= Manufacturing Engineering Centre =

R&D centre of Cardiff University, Wales

MEC logo

The Manufacturing Engineering Centre (MEC) is an international R&D Centre of Excellence for Advanced Manufacturing and Information Technology. The MEC was founded in 1996 under the directorship of Professor Duc Truong Pham. The Centre forms part of Cardiff University, which dates back to 1883 and is one of Britain's major civic universities.

The MEC's purpose is to conduct research and development in all major areas of Advanced Manufacturing and use the output to promote the introduction of new manufacturing technology and practice to industry. It was the first autonomous research centre created by Cardiff University.

==Research==
The MEC conducts basic, strategic and applied research as well as technology transfer with partners from 22 countries in Europe, Asia and the Americas. The research spans a broad spectrum of subjects, including robotics and microsystems, sensor systems, high-speed automation and intelligent control, rapid manufacturing, micromanufacturing, nanotechnology, quality engineering, multimedia, virtual reality and enterprise information management.

Since 1996, the Centre has received over £50 million in grants and contracts and has attracted hundreds of industrial partners. In 2004, the MEC won two EC 6th Framework Networks of Excellence contracts totalling 15M Euros in value. The two Networks of Excellence led by the MEC, I*PROMS and 4M, involve some 50 centres of excellence in the field of Advanced Manufacturing across the EU.

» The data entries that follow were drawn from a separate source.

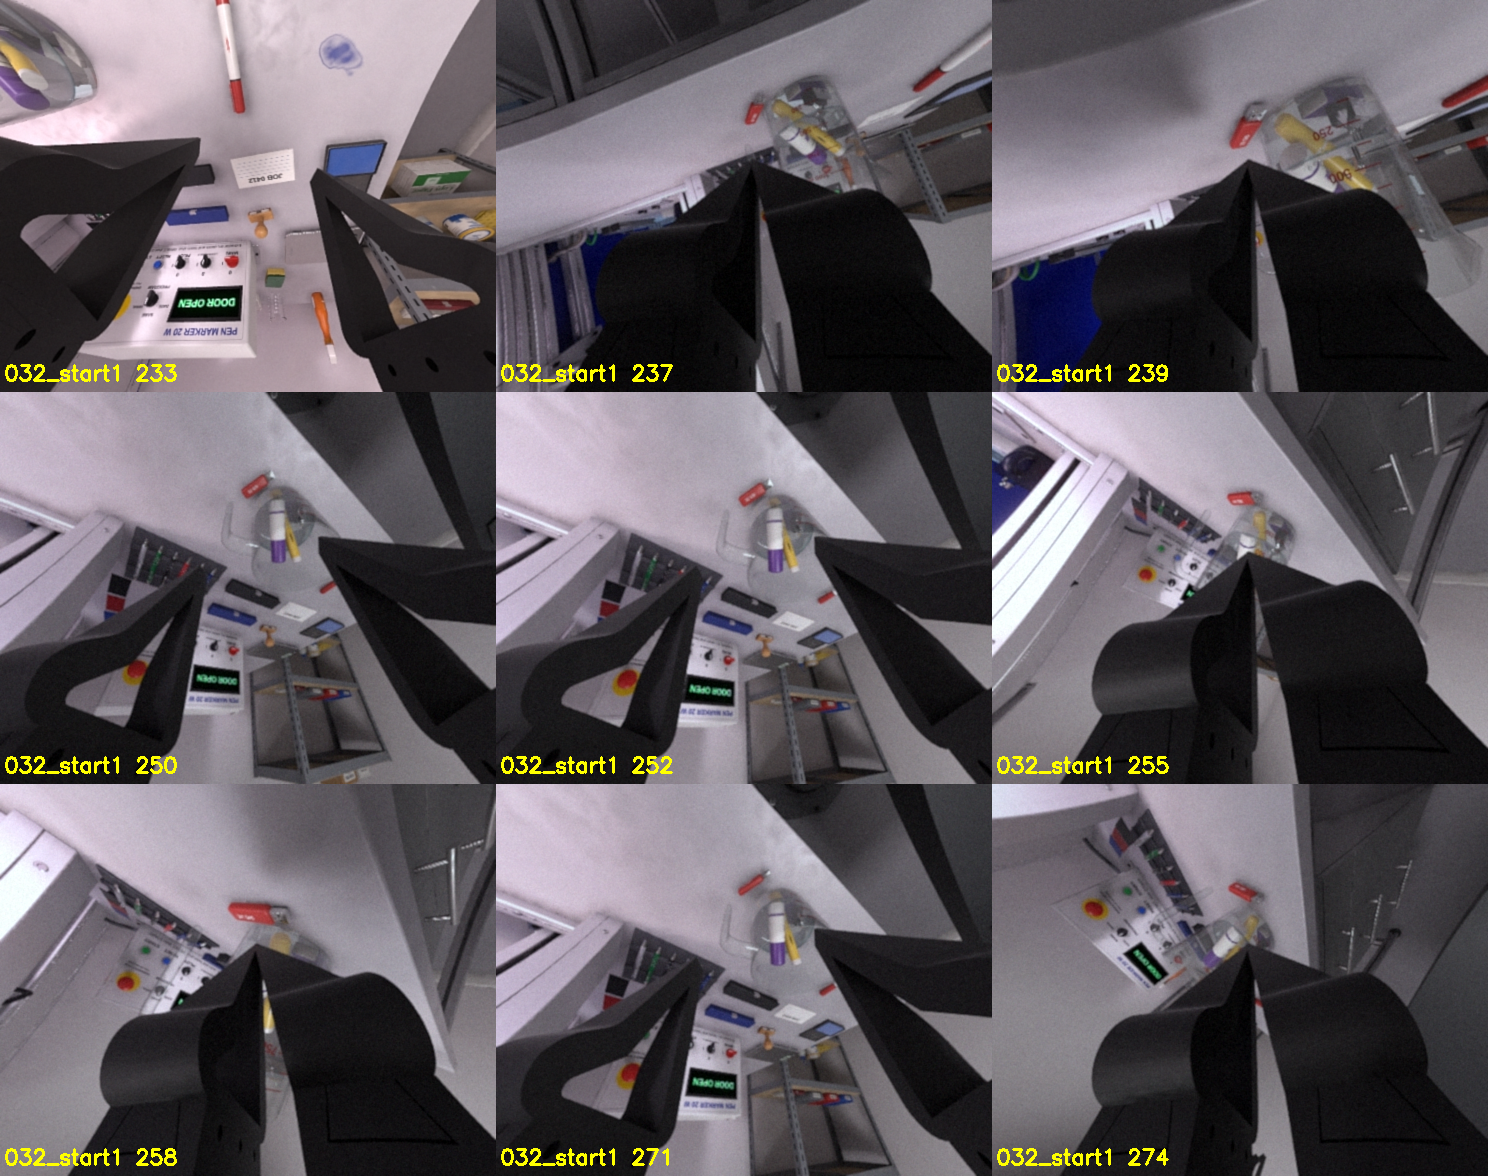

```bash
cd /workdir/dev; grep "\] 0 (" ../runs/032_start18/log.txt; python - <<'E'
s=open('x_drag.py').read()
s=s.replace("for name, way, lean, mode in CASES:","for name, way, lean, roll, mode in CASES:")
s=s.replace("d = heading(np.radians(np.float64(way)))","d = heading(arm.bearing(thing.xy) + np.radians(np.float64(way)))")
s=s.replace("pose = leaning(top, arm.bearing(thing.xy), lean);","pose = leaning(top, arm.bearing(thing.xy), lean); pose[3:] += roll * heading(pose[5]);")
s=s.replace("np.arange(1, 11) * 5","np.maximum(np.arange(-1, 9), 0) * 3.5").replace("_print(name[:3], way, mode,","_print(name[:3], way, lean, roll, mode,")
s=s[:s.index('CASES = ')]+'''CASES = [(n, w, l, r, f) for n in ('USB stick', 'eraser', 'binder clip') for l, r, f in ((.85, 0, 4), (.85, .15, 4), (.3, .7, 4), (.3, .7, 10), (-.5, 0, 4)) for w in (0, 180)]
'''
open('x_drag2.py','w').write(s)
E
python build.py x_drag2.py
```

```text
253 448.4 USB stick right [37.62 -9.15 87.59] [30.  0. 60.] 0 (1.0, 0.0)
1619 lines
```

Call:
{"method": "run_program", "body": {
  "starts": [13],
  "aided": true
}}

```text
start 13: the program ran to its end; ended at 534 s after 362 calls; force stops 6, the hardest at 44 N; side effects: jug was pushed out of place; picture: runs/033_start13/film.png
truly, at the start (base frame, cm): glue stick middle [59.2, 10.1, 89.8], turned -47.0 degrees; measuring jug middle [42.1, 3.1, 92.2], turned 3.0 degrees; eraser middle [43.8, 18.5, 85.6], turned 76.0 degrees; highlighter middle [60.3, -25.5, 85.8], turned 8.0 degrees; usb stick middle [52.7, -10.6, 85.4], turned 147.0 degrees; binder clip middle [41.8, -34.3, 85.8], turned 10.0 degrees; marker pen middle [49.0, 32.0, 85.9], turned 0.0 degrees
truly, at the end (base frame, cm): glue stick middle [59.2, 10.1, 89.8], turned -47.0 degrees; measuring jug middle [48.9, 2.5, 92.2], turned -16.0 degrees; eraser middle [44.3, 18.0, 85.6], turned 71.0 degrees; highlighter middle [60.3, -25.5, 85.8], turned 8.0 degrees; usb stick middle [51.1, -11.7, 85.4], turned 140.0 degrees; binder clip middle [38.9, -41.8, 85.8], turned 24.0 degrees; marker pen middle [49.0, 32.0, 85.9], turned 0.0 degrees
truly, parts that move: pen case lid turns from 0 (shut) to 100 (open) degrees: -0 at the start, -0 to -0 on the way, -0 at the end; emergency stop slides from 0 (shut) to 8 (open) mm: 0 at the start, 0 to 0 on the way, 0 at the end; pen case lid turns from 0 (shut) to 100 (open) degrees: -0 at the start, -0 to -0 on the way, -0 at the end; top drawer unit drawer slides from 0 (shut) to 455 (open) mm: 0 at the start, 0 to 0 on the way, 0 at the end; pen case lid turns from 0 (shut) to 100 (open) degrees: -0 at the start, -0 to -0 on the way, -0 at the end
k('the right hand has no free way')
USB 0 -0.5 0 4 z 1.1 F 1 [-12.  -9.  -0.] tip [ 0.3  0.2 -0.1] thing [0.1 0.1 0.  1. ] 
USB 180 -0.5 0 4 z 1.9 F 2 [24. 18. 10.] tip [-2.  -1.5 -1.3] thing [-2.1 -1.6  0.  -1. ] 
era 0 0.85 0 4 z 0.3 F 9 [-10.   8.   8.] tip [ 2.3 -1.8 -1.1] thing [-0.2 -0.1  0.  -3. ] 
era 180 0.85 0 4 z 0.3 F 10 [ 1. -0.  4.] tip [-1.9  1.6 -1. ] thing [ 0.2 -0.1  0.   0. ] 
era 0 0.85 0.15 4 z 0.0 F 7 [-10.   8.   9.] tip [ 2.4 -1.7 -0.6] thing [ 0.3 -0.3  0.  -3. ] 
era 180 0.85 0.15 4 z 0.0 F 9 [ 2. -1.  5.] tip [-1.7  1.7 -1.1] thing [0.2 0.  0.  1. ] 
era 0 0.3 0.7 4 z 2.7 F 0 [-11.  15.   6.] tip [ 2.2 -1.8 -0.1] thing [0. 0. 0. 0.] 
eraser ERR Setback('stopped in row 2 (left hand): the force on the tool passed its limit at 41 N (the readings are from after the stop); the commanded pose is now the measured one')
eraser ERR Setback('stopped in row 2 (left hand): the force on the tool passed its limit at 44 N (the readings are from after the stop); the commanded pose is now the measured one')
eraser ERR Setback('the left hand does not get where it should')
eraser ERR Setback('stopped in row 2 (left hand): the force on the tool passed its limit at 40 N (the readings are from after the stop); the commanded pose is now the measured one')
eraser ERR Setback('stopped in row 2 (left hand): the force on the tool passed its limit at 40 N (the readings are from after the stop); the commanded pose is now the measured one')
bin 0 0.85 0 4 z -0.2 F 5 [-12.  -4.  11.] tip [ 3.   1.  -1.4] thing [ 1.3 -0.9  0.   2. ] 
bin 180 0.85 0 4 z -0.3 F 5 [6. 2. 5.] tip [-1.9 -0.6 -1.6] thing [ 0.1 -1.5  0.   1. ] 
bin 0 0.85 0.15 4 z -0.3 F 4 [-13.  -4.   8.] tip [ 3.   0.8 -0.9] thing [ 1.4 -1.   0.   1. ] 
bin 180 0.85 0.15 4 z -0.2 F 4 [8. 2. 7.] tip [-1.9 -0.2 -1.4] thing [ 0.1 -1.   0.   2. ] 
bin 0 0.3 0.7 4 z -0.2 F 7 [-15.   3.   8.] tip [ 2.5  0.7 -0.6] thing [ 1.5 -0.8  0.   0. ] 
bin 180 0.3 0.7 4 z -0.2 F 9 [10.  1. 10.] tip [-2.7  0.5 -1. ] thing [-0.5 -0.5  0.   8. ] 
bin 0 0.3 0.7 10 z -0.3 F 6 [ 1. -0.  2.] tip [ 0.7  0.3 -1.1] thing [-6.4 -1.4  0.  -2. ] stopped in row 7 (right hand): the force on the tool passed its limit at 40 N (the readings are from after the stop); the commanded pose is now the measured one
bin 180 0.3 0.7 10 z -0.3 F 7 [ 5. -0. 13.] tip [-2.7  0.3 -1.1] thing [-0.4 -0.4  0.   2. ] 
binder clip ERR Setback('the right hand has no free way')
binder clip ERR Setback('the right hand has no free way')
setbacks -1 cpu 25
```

As a Centre of Excellence for Technology and Industrial Collaboration (CETIC) sponsored by the Welsh Assembly Government (WAG) and the European Regional Development Fund (ERDF), the MEC has contributed significantly to the Welsh economy, having completed thousands of projects with local companies and helped to generate and safeguard jobs in the region.

==Awards==
Under Professor Pham's leadership, the MEC was awarded the DTI University/Industry First Prize by the Secretary of State for Trade and Industry for its success in building research partnerships with industry (March 1999), and the Queen's Anniversary Prize for Higher and Further Education in recognition of its contribution made to the economy (February 2001).